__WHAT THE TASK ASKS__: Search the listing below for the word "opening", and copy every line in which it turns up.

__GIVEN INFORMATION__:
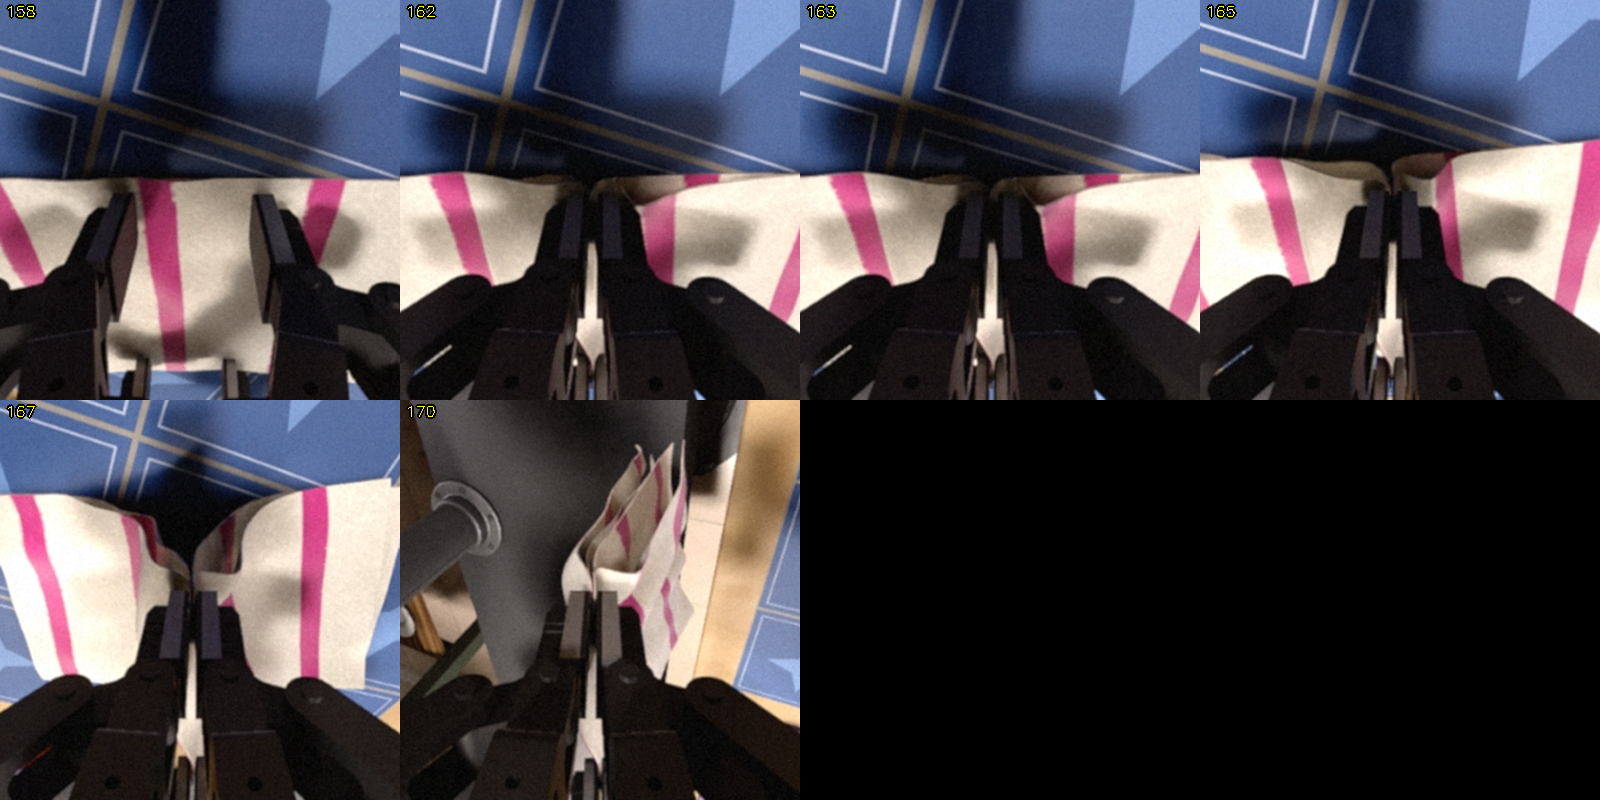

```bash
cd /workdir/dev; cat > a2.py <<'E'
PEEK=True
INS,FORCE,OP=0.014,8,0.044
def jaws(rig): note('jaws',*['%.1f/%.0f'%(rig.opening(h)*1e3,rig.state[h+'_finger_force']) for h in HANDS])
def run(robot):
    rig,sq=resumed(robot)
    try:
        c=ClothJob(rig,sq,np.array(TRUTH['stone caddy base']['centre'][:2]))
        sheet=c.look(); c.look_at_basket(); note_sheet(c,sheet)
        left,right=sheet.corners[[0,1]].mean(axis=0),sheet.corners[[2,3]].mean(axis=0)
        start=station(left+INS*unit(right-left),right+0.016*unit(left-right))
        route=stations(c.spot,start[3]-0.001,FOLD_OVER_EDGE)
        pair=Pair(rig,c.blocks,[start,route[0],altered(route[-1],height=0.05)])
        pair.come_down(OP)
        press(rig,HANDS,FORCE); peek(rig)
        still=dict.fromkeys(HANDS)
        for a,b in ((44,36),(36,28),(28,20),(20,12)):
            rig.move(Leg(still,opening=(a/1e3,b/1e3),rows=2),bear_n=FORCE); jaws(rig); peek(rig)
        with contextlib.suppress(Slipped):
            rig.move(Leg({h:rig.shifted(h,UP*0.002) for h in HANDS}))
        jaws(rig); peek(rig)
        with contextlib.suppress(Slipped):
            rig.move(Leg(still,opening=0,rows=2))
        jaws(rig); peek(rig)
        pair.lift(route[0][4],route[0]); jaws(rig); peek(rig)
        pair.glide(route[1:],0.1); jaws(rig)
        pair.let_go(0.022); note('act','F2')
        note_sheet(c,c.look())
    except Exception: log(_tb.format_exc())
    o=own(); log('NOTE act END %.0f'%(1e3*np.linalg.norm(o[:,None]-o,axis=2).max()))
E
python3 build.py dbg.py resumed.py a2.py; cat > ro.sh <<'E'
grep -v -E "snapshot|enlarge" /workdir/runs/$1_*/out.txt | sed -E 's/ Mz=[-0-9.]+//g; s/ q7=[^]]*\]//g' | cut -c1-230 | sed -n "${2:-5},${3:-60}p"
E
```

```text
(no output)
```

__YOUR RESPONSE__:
def jaws(rig): note('jaws',*['%.1f/%.0f'%(rig.opening(h)*1e3,rig.state[h+'_finger_force']) for h in HANDS])
            rig.move(Leg(still,opening=(a/1e3,b/1e3),rows=2),bear_n=FORCE); jaws(rig); peek(rig)
            rig.move(Leg(still,opening=0,rows=2))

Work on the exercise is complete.